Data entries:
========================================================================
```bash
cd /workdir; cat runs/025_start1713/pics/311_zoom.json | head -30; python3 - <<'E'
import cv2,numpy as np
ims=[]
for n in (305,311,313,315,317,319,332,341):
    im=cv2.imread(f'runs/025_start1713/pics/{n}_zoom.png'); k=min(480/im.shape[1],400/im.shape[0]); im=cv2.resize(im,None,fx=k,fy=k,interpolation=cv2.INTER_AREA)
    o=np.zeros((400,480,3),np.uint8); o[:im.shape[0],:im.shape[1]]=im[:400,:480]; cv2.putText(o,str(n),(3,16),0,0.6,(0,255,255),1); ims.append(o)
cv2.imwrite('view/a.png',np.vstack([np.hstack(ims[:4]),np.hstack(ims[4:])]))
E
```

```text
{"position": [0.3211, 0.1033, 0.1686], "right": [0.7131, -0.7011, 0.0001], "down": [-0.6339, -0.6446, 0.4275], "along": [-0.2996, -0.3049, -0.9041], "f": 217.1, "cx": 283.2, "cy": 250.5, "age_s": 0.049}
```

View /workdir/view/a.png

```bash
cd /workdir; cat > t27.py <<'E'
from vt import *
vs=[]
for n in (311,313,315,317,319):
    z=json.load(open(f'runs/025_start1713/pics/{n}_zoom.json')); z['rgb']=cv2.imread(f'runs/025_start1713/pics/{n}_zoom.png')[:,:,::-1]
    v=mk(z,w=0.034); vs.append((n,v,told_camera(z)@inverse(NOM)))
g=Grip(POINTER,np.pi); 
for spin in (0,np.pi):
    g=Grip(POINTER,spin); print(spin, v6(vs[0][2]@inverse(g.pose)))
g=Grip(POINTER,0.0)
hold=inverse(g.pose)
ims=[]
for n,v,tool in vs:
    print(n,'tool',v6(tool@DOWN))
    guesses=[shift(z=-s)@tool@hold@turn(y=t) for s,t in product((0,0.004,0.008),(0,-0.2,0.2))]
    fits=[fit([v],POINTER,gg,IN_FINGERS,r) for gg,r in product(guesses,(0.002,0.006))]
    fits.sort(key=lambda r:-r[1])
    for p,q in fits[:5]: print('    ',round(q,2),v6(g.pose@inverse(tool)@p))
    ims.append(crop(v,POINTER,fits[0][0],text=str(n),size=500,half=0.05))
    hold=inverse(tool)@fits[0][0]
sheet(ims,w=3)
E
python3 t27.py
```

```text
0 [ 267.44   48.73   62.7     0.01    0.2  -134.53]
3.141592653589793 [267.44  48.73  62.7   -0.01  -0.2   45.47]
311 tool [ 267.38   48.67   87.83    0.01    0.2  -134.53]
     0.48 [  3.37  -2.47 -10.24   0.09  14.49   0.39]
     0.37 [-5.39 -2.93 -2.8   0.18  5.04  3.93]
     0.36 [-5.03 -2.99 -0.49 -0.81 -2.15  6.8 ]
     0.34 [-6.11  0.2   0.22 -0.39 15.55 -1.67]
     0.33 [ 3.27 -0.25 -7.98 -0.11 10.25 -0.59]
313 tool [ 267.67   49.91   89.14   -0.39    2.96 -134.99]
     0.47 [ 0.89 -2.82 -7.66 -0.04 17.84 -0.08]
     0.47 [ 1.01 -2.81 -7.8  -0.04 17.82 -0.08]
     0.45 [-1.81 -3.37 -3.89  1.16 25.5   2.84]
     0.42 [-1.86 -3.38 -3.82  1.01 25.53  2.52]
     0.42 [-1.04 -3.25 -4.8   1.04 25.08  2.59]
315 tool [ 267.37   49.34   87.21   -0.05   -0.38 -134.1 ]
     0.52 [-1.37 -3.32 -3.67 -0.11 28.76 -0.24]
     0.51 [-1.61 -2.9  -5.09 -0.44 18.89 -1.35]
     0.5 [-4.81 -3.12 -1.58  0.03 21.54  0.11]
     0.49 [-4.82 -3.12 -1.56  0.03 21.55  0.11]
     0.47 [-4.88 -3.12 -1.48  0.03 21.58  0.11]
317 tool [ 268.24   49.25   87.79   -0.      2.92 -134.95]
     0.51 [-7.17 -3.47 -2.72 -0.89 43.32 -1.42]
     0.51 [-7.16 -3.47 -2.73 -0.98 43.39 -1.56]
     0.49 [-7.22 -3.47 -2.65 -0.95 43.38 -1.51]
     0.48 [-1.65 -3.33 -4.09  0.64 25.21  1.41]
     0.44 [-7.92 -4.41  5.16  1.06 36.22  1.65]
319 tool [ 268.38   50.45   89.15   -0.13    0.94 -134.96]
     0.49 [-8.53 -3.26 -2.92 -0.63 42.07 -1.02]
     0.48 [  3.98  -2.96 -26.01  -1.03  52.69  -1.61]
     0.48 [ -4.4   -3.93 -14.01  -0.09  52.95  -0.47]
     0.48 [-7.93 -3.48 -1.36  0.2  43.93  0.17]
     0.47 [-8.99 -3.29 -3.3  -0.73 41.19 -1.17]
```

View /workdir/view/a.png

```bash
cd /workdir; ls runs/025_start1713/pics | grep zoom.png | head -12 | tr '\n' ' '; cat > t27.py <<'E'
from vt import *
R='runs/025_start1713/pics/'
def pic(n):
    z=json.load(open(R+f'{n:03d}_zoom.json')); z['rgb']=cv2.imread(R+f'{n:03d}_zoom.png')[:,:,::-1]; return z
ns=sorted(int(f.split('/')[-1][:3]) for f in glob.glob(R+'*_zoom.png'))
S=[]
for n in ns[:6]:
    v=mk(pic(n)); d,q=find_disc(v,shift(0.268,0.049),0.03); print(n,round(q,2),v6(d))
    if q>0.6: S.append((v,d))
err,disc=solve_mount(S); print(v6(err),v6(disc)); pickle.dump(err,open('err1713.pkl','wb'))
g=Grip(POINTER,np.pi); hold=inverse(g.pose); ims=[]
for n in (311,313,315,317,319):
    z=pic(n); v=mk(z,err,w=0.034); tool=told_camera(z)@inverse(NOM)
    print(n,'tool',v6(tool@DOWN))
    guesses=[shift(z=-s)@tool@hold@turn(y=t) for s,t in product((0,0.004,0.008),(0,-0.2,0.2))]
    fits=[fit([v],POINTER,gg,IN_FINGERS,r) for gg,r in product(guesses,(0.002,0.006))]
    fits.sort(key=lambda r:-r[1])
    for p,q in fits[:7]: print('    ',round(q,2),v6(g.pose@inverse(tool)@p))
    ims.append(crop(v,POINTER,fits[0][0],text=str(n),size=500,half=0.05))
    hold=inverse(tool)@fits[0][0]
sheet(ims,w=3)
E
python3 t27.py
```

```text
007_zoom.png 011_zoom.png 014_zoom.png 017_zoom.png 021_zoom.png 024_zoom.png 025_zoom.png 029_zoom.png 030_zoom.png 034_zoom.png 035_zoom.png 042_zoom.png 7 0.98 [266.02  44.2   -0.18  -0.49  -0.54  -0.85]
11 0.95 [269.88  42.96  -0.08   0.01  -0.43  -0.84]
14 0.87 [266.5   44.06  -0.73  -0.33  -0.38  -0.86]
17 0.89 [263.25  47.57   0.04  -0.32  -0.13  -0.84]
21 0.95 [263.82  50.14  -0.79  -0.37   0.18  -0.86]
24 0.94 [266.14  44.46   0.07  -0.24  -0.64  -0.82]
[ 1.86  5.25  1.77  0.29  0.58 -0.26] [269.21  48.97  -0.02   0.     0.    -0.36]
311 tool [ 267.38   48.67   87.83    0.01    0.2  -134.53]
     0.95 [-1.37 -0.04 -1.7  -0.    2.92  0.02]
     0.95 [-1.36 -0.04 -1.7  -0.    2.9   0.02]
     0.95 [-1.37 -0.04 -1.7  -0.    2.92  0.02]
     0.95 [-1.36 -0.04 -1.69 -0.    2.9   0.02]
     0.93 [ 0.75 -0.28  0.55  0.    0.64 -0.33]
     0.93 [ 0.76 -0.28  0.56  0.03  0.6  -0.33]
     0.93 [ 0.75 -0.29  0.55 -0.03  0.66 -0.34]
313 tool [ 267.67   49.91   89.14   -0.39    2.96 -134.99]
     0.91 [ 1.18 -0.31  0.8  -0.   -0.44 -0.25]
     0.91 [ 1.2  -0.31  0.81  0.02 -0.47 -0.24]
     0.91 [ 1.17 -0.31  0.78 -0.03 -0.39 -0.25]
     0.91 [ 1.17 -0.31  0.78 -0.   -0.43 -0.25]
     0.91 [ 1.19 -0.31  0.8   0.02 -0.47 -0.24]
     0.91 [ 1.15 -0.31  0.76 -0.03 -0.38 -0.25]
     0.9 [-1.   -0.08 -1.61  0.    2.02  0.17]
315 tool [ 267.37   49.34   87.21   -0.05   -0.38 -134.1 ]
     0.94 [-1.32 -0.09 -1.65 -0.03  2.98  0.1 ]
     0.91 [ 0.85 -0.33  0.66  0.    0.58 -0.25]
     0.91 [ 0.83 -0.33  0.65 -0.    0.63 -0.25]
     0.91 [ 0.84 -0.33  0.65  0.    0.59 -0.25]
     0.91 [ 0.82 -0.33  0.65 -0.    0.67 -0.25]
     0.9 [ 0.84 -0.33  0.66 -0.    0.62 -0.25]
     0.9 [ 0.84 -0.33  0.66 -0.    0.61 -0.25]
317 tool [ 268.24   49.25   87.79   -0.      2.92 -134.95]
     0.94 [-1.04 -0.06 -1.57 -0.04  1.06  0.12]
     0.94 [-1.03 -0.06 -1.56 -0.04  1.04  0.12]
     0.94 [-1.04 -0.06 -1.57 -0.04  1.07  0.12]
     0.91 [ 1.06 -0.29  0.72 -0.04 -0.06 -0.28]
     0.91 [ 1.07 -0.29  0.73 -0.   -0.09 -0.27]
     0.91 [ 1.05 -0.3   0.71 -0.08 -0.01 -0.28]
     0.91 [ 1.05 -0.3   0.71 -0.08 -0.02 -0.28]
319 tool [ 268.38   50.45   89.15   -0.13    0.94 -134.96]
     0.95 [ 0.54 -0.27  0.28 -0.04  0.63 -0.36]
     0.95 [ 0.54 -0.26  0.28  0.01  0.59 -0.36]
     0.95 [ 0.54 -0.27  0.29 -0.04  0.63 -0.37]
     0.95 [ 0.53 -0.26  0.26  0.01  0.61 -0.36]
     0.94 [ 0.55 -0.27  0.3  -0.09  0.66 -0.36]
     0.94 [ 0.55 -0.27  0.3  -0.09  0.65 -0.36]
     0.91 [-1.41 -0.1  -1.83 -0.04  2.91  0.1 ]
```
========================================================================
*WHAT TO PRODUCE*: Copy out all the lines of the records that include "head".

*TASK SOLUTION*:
cd /workdir; cat runs/025_start1713/pics/311_zoom.json | head -30; python3 - <<'E'
cd /workdir; ls runs/025_start1713/pics | grep zoom.png | head -12 | tr '\n' ' '; cat > t27.py <<'E'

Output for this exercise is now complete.